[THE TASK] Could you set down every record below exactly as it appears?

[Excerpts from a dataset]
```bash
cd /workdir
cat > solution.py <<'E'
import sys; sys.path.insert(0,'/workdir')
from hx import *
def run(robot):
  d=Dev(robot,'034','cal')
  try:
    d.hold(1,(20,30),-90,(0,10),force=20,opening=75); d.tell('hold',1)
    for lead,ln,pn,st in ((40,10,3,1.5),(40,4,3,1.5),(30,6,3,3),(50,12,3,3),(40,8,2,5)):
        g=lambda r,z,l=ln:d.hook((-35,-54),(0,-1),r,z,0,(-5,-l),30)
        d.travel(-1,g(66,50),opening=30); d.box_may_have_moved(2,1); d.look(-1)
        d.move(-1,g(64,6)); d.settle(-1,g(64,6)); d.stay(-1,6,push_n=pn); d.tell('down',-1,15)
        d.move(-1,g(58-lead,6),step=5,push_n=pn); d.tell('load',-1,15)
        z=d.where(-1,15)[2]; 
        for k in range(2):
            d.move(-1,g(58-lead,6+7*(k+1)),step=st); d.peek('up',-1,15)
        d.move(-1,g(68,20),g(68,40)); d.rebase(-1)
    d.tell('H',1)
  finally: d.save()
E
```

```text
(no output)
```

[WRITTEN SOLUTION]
```bash
cd /workdir
cat > solution.py <<'E'
import sys; sys.path.insert(0,'/workdir')
from hx import *
def run(robot):
  d=Dev(robot,'034','cal')
  try:
    d.hold(1,(20,30),-90,(0,10),force=20,opening=75); d.tell('hold',1)
    for lead,ln,pn,st in ((40,10,3,1.5),(40,4,3,1.5),(30,6,3,3),(50,12,3,3),(40,8,2,5)):
        g=lambda r,z,l=ln:d.hook((-35,-54),(0,-1),r,z,0,(-5,-l),30)
        d.travel(-1,g(66,50),opening=30); d.box_may_have_moved(2,1); d.look(-1)
        d.move(-1,g(64,6)); d.settle(-1,g(64,6)); d.stay(-1,6,push_n=pn); d.tell('down',-1,15)
        d.move(-1,g(58-lead,6),step=5,push_n=pn); d.tell('load',-1,15)
        z=d.where(-1,15)[2]; 
        for k in range(2):
            d.move(-1,g(58-lead,6+7*(k+1)),step=st); d.peek('up',-1,15)
        d.move(-1,g(68,20),g(68,40)); d.rebase(-1)
    d.tell('H',1)
  finally: d.save()
E
```

```text
(no output)
```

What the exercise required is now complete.